Publication Date

2021

Document Type

Book

Description

Generalized mutualisms involve guilds of partners exchanging services with reciprocal fitness benefits. Partners within guilds vary in traits, affecting the quality of services and partner fitness. Research aimed at uncovering how partner interchangeability affects mutualistic outcomes largely considers variation in partner species identity. Aphaenogaster ants are mutualists, dispersing seeds of 30-40% of understory plants in North American forests that are adapted to dispersal by ants (myrmecochores). This dispersal by ants is highly specialized and disruptions due to climate change could greatly affect forest understory communities. Impacts such as changes in temperature could result in shifting functional ranges of species causing increased interspecific competition. A. rudis and A. picea are known seed dispersers that are polyphyletic and have overlapping ranges and phenology. We aim to uncover if functional variation partitions between named species and among separated populations. We collected colonies of three populations of each named species.
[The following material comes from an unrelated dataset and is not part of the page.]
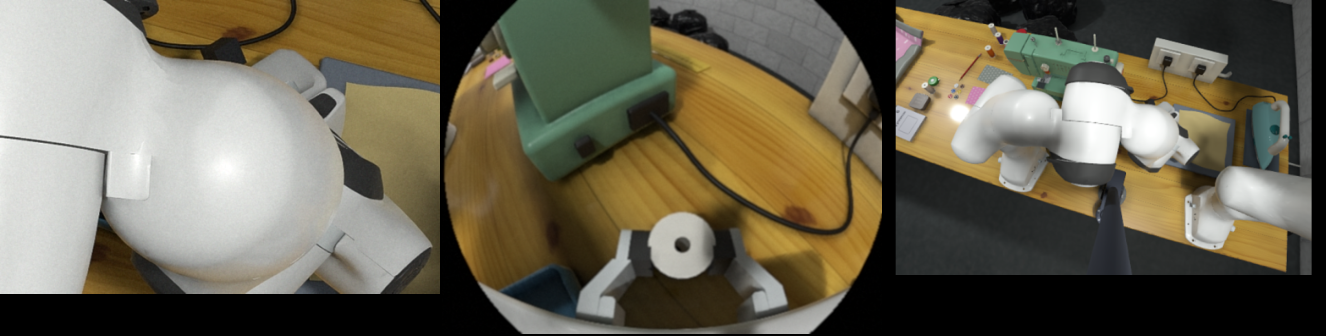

We then performed lab behavioral trials where we measured foraging activity, rates of dispersal, and preference of seeds of four myrmecochore species with differing phenology. Using Principal component analysis and linear and generalized linear models, we found that behavior differed between the named species. A. picea had more workers actively foraging, while A. rudis moved more seeds. A. picea and A. rudis preferred seeds of different plant species, with early-foraging A. picea preferring Anemone acutiloba, a myrmecochore species that dehisces seeds earlier than other species. There was also variation in behaviors among populations, with more variation within A. rudis than within A. picea. Our findings suggest significant functional differences in this ecologically important species complex are partitioned primarily among putative species, but also varies within species. Our research also has implications for how climate change might affect this important interaction, as previous work shows that putative species have different thermal tolerances and foraging times.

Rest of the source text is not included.